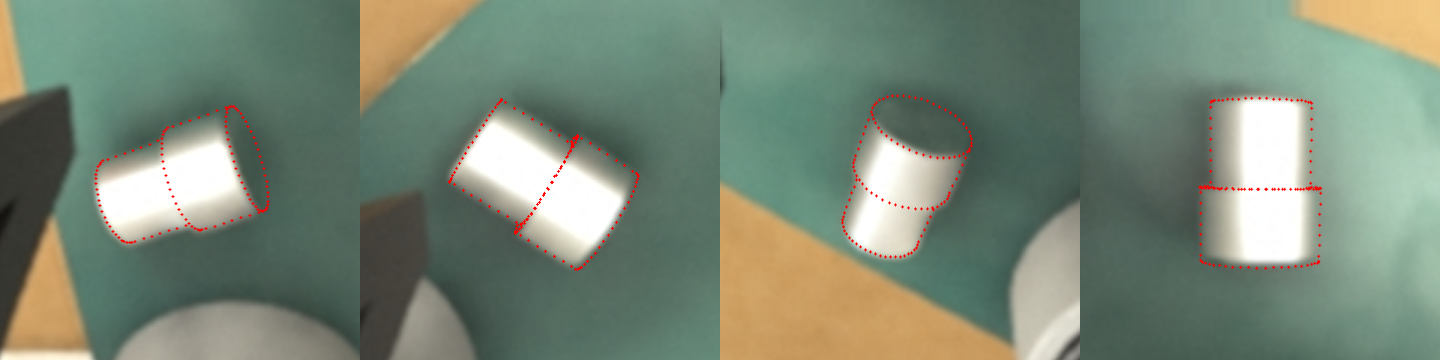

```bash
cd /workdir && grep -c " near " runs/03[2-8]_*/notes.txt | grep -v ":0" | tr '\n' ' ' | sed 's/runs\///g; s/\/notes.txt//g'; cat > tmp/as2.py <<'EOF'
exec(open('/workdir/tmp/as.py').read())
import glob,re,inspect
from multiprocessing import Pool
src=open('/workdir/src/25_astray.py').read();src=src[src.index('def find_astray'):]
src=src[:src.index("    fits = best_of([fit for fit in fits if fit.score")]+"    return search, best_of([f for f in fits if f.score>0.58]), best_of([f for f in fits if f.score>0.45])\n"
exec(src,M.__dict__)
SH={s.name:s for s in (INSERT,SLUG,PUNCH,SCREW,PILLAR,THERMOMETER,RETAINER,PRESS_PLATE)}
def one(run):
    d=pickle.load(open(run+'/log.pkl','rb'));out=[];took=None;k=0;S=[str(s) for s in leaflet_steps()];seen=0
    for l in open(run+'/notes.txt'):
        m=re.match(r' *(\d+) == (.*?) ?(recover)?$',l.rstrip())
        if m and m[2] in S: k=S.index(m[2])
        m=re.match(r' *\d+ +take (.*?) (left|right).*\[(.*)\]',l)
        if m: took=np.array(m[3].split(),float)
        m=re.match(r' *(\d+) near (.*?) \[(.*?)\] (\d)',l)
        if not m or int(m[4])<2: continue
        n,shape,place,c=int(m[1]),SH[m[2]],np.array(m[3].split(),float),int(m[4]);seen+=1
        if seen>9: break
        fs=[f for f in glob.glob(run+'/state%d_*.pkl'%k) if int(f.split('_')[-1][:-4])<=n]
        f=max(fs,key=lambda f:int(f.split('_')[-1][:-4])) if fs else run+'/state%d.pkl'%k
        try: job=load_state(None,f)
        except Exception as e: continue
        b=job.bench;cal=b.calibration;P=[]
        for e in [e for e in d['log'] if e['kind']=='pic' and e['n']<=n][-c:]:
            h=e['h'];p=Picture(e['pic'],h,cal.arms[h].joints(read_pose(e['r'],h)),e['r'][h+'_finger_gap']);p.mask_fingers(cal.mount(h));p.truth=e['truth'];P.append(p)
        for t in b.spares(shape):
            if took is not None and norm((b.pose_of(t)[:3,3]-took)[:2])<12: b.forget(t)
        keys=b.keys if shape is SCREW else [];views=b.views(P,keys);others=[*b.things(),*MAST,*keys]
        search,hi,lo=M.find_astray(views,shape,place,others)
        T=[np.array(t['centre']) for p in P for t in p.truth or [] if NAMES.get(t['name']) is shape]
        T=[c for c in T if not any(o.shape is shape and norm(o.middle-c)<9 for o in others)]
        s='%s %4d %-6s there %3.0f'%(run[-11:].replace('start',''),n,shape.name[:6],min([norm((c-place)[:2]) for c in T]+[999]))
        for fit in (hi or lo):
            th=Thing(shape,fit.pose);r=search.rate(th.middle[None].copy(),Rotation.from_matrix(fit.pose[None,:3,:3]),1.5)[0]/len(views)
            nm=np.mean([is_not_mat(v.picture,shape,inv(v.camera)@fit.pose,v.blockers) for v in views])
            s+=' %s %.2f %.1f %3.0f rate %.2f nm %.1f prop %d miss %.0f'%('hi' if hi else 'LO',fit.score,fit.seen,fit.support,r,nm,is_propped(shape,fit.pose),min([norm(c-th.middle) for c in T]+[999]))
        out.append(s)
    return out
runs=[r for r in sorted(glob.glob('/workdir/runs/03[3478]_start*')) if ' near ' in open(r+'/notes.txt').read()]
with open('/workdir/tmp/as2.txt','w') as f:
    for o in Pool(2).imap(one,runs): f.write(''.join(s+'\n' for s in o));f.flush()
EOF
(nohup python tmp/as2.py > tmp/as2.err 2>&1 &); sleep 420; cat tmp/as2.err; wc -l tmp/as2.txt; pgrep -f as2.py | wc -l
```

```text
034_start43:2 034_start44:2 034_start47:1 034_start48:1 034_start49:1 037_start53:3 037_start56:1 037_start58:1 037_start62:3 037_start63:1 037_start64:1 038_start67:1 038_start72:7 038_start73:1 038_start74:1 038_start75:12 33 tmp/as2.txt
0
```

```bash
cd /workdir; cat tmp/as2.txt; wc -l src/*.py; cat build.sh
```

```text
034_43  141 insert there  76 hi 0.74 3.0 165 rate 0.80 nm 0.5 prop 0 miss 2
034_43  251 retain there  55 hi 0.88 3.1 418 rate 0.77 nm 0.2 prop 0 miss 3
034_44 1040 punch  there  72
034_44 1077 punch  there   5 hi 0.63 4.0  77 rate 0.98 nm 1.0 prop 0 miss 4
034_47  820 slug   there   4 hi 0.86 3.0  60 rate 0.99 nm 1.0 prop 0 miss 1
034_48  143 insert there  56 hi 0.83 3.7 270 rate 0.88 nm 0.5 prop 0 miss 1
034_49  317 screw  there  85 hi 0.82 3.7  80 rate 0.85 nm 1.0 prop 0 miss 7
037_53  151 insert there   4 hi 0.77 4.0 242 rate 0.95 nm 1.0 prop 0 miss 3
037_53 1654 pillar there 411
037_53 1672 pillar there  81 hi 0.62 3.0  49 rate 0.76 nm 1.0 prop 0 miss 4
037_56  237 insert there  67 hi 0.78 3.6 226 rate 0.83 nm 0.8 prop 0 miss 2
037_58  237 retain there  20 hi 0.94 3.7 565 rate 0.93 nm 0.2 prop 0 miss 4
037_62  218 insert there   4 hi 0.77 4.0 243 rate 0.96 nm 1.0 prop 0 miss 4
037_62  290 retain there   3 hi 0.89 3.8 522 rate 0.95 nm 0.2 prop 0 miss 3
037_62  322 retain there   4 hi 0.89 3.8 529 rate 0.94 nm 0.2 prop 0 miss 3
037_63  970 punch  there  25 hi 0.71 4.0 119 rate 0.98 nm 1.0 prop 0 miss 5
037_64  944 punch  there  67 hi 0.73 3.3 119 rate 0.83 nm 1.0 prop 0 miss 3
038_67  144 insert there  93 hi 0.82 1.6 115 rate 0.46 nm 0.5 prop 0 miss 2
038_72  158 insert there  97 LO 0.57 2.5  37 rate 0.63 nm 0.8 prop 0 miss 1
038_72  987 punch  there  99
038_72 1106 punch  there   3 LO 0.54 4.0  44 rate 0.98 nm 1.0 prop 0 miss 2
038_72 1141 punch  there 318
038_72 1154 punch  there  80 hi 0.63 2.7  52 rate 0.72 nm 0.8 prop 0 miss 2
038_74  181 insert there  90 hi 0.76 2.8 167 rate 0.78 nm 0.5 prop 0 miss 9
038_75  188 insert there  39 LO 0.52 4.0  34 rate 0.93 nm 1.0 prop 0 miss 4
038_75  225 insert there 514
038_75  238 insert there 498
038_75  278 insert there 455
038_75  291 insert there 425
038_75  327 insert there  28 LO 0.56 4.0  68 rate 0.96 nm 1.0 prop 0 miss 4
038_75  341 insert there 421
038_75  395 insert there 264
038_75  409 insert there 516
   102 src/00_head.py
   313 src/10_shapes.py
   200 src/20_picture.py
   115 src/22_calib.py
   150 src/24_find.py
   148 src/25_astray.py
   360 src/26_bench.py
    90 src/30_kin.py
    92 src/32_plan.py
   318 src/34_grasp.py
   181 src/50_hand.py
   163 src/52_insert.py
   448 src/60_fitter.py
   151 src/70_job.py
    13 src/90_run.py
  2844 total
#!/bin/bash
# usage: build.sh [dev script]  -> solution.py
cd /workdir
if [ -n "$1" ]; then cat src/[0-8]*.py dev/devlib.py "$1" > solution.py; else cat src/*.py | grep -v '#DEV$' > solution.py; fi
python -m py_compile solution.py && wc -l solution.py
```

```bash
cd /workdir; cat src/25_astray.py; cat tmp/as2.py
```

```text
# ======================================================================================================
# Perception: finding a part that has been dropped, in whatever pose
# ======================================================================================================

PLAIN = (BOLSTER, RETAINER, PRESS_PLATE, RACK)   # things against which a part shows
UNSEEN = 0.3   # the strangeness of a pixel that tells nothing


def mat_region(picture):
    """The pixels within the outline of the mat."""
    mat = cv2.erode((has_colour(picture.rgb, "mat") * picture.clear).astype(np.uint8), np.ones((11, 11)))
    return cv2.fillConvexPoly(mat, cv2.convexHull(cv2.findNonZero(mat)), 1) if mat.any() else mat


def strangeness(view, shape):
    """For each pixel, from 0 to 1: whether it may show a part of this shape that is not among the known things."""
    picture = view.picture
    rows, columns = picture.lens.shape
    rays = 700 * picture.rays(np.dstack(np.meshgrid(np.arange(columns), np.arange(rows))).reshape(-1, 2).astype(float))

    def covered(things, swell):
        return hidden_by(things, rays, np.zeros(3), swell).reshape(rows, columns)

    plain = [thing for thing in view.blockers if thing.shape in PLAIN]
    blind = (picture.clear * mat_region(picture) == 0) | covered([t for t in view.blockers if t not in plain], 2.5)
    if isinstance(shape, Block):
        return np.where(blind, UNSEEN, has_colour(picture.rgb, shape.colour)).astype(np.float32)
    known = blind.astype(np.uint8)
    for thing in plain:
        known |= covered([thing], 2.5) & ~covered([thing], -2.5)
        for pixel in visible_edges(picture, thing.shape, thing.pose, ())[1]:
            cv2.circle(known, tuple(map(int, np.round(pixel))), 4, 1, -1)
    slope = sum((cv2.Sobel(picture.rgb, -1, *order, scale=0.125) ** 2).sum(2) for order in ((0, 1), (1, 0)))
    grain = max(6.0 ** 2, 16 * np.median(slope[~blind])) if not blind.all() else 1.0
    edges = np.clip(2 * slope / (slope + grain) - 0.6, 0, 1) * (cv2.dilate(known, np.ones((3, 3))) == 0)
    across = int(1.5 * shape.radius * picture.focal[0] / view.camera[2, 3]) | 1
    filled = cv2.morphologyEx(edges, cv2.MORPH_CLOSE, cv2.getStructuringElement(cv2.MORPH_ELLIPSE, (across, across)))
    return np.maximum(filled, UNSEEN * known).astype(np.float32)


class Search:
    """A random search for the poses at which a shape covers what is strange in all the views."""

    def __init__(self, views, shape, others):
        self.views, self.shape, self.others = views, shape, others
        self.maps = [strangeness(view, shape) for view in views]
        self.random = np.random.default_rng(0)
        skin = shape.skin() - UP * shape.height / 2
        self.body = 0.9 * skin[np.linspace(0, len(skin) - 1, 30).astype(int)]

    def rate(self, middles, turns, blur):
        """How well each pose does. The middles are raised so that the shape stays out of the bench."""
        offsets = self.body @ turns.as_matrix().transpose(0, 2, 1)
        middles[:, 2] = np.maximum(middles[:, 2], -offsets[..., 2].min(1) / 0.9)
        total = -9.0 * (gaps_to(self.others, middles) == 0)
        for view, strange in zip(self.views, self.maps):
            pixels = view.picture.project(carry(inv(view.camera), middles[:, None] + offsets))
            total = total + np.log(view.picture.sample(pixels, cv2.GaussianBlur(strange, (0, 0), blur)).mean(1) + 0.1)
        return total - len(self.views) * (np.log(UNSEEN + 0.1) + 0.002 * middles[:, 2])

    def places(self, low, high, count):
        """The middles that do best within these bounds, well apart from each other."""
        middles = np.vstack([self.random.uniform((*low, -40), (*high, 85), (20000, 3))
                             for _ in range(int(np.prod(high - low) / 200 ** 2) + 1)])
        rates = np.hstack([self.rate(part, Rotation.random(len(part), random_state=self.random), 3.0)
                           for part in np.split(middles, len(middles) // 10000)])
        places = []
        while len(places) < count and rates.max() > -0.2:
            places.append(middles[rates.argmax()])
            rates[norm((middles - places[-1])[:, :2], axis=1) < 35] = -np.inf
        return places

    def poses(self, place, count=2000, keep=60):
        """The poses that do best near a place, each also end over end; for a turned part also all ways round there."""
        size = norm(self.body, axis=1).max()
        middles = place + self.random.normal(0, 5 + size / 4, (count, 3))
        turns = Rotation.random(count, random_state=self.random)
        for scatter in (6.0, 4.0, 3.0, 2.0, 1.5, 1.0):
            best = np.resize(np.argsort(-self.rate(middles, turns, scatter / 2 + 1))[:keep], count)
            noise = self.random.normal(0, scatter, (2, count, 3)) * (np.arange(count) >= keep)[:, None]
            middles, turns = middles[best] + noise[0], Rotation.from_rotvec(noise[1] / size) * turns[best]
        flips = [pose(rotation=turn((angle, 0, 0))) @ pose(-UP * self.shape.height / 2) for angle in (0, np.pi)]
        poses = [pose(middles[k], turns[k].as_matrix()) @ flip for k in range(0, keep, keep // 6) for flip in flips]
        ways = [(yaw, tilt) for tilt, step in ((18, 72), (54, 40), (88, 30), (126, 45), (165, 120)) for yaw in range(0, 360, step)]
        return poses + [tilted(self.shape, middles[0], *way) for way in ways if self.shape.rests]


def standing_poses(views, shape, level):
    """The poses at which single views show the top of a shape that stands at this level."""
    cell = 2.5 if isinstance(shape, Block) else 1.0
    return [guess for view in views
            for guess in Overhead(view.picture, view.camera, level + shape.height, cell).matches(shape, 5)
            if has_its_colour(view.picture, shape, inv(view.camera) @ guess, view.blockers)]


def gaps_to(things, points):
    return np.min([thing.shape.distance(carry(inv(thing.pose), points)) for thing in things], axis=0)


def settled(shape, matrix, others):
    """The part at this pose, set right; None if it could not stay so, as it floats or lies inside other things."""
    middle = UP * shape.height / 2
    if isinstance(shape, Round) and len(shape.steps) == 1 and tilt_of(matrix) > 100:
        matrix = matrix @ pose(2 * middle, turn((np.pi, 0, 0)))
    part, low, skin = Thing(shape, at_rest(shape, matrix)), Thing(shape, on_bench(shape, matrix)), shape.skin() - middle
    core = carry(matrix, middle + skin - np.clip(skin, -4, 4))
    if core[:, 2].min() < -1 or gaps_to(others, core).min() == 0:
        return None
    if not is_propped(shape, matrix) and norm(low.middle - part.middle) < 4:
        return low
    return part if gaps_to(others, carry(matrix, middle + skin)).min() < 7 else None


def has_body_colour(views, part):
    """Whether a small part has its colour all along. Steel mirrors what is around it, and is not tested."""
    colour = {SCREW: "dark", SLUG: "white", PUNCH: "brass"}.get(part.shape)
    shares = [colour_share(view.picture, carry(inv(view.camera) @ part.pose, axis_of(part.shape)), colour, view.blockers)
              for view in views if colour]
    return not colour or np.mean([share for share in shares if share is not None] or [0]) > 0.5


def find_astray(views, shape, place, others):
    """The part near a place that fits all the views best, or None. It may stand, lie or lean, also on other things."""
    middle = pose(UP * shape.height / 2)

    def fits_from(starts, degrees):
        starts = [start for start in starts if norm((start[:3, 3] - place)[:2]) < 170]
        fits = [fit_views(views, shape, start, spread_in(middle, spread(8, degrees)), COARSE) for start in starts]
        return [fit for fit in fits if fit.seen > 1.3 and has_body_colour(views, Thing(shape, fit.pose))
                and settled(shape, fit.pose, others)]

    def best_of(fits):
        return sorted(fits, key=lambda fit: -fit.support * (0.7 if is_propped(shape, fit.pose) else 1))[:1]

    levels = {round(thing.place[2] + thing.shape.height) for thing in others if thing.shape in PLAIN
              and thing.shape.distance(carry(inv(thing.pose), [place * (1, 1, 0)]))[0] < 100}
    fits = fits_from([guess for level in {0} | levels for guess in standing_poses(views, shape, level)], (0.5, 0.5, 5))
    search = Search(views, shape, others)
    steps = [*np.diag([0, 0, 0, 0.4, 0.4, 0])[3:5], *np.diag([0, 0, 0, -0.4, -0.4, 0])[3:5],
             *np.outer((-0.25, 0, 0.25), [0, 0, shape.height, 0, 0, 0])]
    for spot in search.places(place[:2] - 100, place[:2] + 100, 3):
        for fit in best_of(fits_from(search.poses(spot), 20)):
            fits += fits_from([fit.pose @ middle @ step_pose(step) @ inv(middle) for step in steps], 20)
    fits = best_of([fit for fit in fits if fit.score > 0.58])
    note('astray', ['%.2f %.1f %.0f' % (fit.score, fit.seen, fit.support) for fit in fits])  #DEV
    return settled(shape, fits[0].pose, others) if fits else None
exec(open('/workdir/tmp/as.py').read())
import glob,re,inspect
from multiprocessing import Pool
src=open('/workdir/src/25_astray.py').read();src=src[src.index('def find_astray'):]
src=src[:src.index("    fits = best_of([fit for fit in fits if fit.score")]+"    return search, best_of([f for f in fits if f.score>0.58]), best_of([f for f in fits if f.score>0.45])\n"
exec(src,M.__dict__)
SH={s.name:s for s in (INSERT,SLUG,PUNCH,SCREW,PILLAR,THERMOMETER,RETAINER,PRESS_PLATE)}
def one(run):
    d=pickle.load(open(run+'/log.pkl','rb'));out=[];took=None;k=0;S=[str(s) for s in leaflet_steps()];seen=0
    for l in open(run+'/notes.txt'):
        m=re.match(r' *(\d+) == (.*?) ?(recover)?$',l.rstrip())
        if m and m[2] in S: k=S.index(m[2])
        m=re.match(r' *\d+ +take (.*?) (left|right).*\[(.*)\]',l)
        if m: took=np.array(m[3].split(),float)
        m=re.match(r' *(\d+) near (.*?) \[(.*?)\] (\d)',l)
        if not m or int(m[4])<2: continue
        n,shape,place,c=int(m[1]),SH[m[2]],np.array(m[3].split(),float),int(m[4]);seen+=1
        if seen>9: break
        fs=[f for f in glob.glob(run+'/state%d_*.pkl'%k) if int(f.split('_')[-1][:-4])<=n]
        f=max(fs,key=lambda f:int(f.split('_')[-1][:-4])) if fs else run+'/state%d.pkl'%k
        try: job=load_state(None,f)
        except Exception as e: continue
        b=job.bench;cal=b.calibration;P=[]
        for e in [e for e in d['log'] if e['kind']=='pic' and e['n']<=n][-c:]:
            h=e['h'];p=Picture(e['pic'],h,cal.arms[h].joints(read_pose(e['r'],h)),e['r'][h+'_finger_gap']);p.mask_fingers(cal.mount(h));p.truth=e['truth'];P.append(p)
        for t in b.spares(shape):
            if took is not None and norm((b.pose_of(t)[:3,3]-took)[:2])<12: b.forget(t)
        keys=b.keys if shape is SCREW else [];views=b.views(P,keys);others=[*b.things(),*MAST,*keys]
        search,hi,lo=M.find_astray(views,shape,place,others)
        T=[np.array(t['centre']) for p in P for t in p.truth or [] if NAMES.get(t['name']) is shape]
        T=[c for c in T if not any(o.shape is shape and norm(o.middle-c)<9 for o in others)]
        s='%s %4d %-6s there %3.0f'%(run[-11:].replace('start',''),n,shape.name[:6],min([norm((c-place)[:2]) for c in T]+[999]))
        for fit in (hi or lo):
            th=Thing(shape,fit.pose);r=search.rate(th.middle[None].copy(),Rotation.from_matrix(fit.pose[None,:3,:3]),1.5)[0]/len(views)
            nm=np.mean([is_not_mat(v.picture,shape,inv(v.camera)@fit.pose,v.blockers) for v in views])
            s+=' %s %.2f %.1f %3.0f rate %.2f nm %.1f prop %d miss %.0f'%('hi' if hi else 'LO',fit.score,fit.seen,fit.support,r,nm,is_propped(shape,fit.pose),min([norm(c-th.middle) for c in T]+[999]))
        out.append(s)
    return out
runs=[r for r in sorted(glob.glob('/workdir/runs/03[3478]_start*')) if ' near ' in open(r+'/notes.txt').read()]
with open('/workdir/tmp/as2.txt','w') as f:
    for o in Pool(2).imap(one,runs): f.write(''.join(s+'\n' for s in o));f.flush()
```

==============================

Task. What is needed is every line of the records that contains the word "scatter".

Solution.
        for scatter in (6.0, 4.0, 3.0, 2.0, 1.5, 1.0):
            best = np.resize(np.argsort(-self.rate(middles, turns, scatter / 2 + 1))[:keep], count)
            noise = self.random.normal(0, scatter, (2, count, 3)) * (np.arange(count) >= keep)[:, None]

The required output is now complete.